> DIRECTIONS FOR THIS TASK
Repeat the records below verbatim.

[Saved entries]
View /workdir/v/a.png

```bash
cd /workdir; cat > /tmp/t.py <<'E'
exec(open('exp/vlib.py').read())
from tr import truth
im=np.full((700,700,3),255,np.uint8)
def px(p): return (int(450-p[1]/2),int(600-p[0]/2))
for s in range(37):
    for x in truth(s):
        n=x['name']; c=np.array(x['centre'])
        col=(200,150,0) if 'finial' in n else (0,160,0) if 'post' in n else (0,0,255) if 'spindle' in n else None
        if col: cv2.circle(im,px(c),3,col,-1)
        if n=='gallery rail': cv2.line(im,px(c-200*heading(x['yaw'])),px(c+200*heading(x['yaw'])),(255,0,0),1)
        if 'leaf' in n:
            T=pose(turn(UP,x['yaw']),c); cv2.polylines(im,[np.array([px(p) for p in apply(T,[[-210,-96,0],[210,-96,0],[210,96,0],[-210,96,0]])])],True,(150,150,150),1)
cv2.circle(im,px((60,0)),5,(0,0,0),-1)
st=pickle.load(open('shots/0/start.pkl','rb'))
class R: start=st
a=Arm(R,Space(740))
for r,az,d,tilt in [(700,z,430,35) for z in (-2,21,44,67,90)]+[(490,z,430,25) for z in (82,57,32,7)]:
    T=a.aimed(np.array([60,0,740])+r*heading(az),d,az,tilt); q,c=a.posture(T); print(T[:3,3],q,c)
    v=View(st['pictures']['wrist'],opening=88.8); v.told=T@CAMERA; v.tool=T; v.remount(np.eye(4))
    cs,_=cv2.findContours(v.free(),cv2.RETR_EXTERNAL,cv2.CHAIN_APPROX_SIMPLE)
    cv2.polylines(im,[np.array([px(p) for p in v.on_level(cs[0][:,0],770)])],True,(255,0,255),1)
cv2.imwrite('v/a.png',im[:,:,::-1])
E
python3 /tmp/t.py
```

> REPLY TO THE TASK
View /workdir/v/a.png

```bash
cd /workdir; cat > /tmp/t.py <<'E'
exec(open('exp/vlib.py').read())
from tr import truth
im=np.full((700,700,3),255,np.uint8)
def px(p): return (int(450-p[1]/2),int(600-p[0]/2))
for s in range(37):
    for x in truth(s):
        n=x['name']; c=np.array(x['centre'])
        col=(200,150,0) if 'finial' in n else (0,160,0) if 'post' in n else (0,0,255) if 'spindle' in n else None
        if col: cv2.circle(im,px(c),3,col,-1)
        if n=='gallery rail': cv2.line(im,px(c-200*heading(x['yaw'])),px(c+200*heading(x['yaw'])),(255,0,0),1)
        if 'leaf' in n:
            T=pose(turn(UP,x['yaw']),c); cv2.polylines(im,[np.array([px(p) for p in apply(T,[[-210,-96,0],[210,-96,0],[210,96,0],[-210,96,0]])])],True,(150,150,150),1)
cv2.circle(im,px((60,0)),5,(0,0,0),-1)
st=pickle.load(open('shots/0/start.pkl','rb'))
class R: start=st
a=Arm(R,Space(740))
for r,az,d,tilt in [(700,z,430,35) for z in (-2,21,44,67,90)]+[(490,z,430,25) for z in (82,57,32,7)]:
    T=a.aimed(np.array([60,0,740])+r*heading(az),d,az,tilt); q,c=a.posture(T); print(T[:3,3],q,c)
    v=View(st['pictures']['wrist'],opening=88.8); v.told=T@CAMERA; v.tool=T; v.remount(np.eye(4))
    cs,_=cv2.findContours(v.free(),cv2.RETR_EXTERNAL,cv2.CHAIN_APPROX_SIMPLE)
    cv2.polylines(im,[np.array([px(p) for p in v.on_level(cs[0][:,0],770)])],True,(255,0,255),1)
cv2.imwrite('v/a.png',im[:,:,::-1])
E
python3 /tmp/t.py
```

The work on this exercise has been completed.